If possible secure the pet in your house, yard, garage, in a cage or crate, or on a leash so the pet won’t wonder off again while you a looking for an owner.  If the pet tries to bite you, or behaves aggressively or fearfully, don’t take risks.  Give him or her space to calm down and contact animal control if you are worried about being harmed.  If you are unable to contain the pet, try to get a picture and follow the other steps bellow, you may be able to offer an owner a clue as to where his or her pet is hanging out.

If the pet runs from you, or acts afraid as you approach, DO NOT GIVE CHASE. Instead sit on the ground, toss food towards the pet, speak in a normal calm tone, using phrases the pet might recognize.  Try asking him or her to do trained behaviors, like sit or down.  Invite the pet to go for a walk or a car ride.

Look for any signs of identification on the pet.  Birds often have bands on their feet.  Cats or dogs might have tags on collars or harnesses.  Check inside collars or harnesses for written phone numbers.  Don’t be shy in opening anything you find on a lost pet.  If you find a dog license or a rabies tag you can contact the town or vet where the tag was issued.  The office staff at a vet will be able to look up the owner of a dog or cat using the rabies tag and can contact the owner for you and let them know you found their pet.  For dog license contact the Town Clerk in the town where it was issued during normal business hours.  After hours contact the police department in that town.  They should have a listing of licenses in the last three years available to them.

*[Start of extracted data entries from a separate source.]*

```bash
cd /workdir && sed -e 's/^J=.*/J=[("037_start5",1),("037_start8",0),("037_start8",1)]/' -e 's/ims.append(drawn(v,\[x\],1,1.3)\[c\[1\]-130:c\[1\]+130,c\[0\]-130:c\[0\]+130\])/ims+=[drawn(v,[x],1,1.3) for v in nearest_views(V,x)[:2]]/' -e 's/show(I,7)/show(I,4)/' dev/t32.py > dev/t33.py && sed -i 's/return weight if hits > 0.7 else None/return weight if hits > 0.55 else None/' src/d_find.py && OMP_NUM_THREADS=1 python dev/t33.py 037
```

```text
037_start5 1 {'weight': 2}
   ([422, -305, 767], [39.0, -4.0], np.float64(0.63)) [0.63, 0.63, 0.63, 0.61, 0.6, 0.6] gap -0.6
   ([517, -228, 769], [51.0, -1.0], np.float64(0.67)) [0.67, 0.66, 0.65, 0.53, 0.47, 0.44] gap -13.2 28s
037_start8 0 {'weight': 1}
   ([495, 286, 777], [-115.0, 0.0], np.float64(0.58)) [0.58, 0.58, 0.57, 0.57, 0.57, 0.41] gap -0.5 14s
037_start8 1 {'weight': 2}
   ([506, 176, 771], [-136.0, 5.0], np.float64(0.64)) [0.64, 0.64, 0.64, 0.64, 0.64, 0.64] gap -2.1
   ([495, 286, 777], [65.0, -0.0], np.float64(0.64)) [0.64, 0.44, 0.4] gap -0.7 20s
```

Be very careful with collars and harnesses, and make sure to replace them on the pet right away when you are done recording tag information.  It’s important that the pet have them on if he gets away again.

If there is no identification or you cannot use the identification to find the owner it’s time to get the word out.



Take a clear picture of the pet.  Try to get a good head shot and a full body shot that shows the pet’s markings and features.

Post on social media such as Facebook or Twitter with the picture, as well as a description of what the pet looks like, the location where the pet was found, and your contact information.  Don’t assume that you know what the breed or breed mix of the pet is, wrongly identifying the breed could delay reuniting the pet with his or her owner.

Make up a poster with all the same details.  Make sure the words FOUND DOG (cat, bird, etc.) are large and clear and can be seen from a moving car.  The details and contact info can be in a smaller font, but a passerby should be able to tell at a glance that you found a pet and should be able to get an idea of what the pet looks like. Put the posters up in the area where the pet was found. You can also post your poster in local shopping centers, pet stores, animal control, police stations, and veterinary offices.

If possible put a very large poster up in your yard so that family or friends of the pet can see it if they are out looking and will know you have their pet.

Place a found add in the paper as soon as possible. Found adds are free with the Record Journal (203-634-3933), the Cheshire Herald, and the New Haven Register (877-872-3278) The Hartford Currant charges a fee.  The Connecticut Humane Society also offers an online listing for lost or found pets.

Contact local vets and let them know you found a pet, ask if you can put your poster up in their waiting area.  Ask if a vet would be willing to scan the pet for a microchip.  Animal Control may also be able to do this.

Contact the local Animal Control and all the neighboring Animal Control Offices.

Here is list of local Animal Control:

Cheshire – 203 271-5590

Meriden – 203 235-4179

Wallingford – 203 294-2180

North Haven – 203 239-5321

Hamden – 203 230-4080

Bethany – 203 389-5991

Prospect – 203 758-6150

Waterbury – 203 574-6909

Wolcott – 203 879-7620

Southington – 860 628-8053

If you are concerned that someone claiming to be the owner of the pet you found is not actually the owner you can ask for proof of ownership, such as vet bills, photos of the family with the pet, a bill of sale, or registration papers.

If you cannot find the pet’s owner, speak with your local animal control about how to find the pet a new home, or how to legally adopt the pet yourself.  In most municipalities there is a process you have to follow to make sure that the owner of a pet has every opportunity to recover a pet before a new family is found.